Alice Albertine van de Vreugd (91)
Ze vond hem eerst maar verwaand, de man die in zijn werkuniform door de straat paradeerde. tot de dag dat hij haar aansprak en vroeg waar die beste man was gebleven die hem altijd begroette vanaf zijn balkon. Alice Albertine van de Vreugd (91) antwoordde hem dat deze man in het ziekenhuis lag. “Direct diezelfde dag zocht hij hem op in het ziekenhuis. Deze actie deed mijn gedachten over hem veranderen. Hij bleek een lieve man die naar anderen omkeek”, glimlacht ze.
In maart 1957 trouwde Alice met deze lieve man, genaamd Louis Pierau. Hij werkte als opzichter op Paranam en werkte hard voor zijn gezin. “In die tijd hoefde ik niet te werken en kon ik al mijn tijd besteden aan onze zes kinderen. Iedere maand kwam hij aan met zijn salaris, dat hij tussen mijn borsten stak of in de zak van mijn blouse.” Ze moet grinniken. “Ik regelde het huishouden en deed alle betalingen, dus beheerde ook het geld.” Maar het geluk mocht niet lang duren. twaalf jaar na het huwelijk overleed Louis op 44-jarige leeftijd. Alice pinkt een traantje weg. “We waren zo gelukkig met elkaar. We maakten de belofte om lief en leed met elkaar te delen en daar deed hij alles voor. Ik weet nog goed dat ik last had van galstenen en geholpen moest worden. De kosten in het ziekenhuis waren destijds vijfhonderd gulden. Een flinke duit. Ik huilde en wist me geen raad, maar Louis stelde me gerust en zei altijd tegen me dat alles goed zou komen. Hij sprak lieve woorden en noemde me altijd mamsje.” Alice heeft nooit meer een andere man gehad na Louis. “Mijn moeder zei vroeger altijd dat er maar één man was in je leven. Ik heb me aan haar raad gehouden.

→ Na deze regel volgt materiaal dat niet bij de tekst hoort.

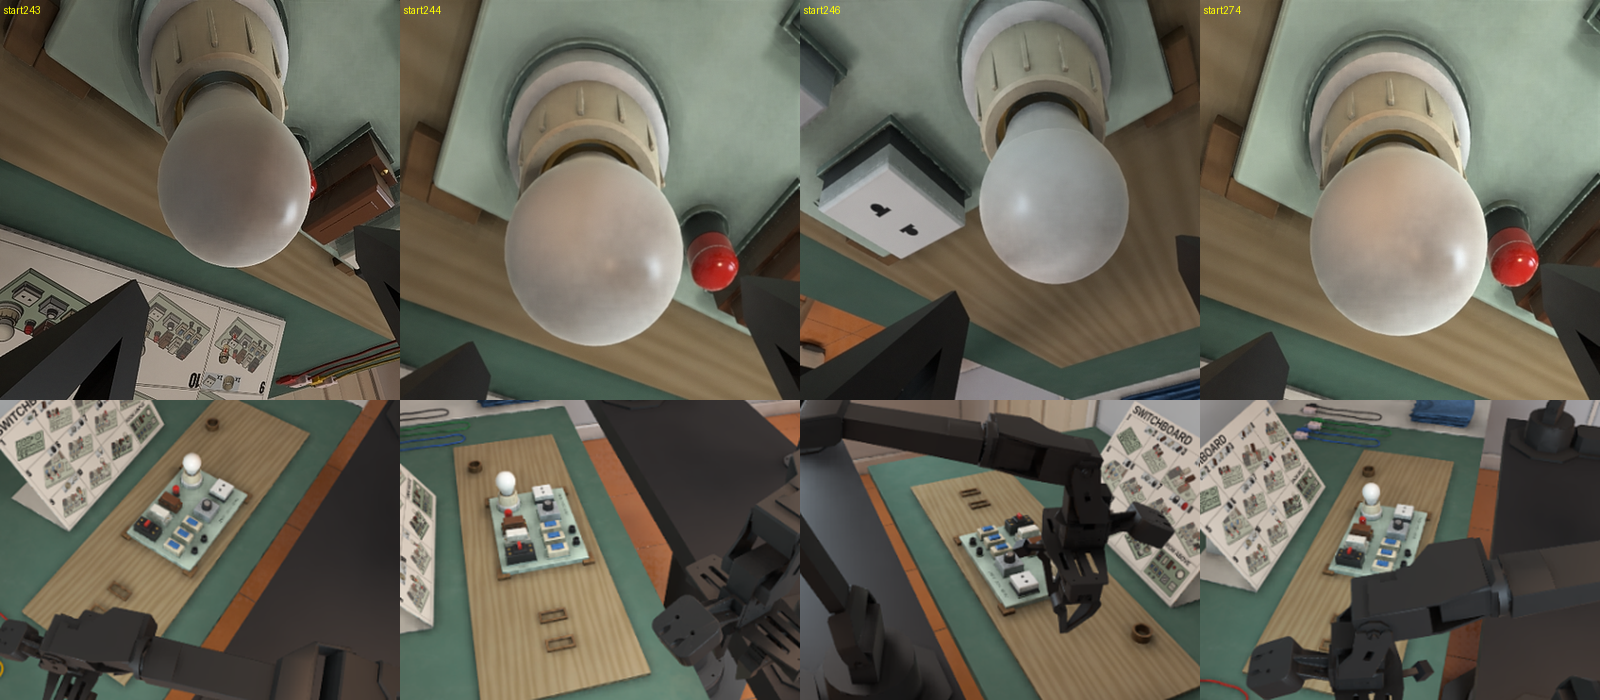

Mijn vriendinnen moesten daar vroeger hartelijk om lachen. ‘Je bent dom hoor. Hoe meer mannen, hoe meer er binnenkomt!’ zeiden ze.” Alice was een nakomertje in het gezin en zeven jaar jonger dan haar oudere zus. In totaal waren ze met zes meiden. Haar vader was timmerman en werkte op Moengo. “Er was gewoonweg niet voldoende werk in de stad. Hij kon niet anders dan naar Moengo gaan. twee keer per maand kwam hij in de weekenden naar huis om tijd met ons door te brengen.” De moeder van Alice werkte als wasvrouw en probeerde zo goed en zo kwaad haar kinderen alleen groot te brengen. “Iedere morgen stond mijn moeder vroeg op om te koken, zodat er eten in huis was wanneer ik van school kwam. Voor op school kreeg ik zakgeld mee om iets te kopen. normaal was dat 2,5 cent, waarvan ik zoete of zoute crackers kocht of een broodje met pindakaas of kaas. Maar als mijn moeder had ontvangen, was het feest. Dan kreeg ik vijf cent mee en kocht ik een broodje met zalm op azijn. Echt een traktatie!” De moeder van Alice overleed op de jonge leeftijd van 53 jaar, en de zorg voor Alice kwam toen in handen van haar oudere zus. opnieuw pinkt de oude vrouw een traantje weg. “Ik denk nog iedere dag aan haar.”
Sinds 2010 woont Alice in verzorgingstehuis Libi Makandra in Lelydorp. Ze kan sinds vorig jaar september niet meer lopen en wordt iedere dag via een soort hangmatconstructie vanuit haar bed in een rolstoel getild. “Ik mag niet klagen. Ik woon hier op een fijne plek en mijn kinderen en kleinkinderen zorgen voor alles wat ik nodig heb. Ik vind het niet erg dat ik niet meer kan lopen, dat hoort bij de leeftijd. Wel is het mijn wens om weer zelfstandig uit bed te klimmen en in mijn rolstoel te gaan. Dat zou me toch een stukje zelfstandigheid teruggeven.”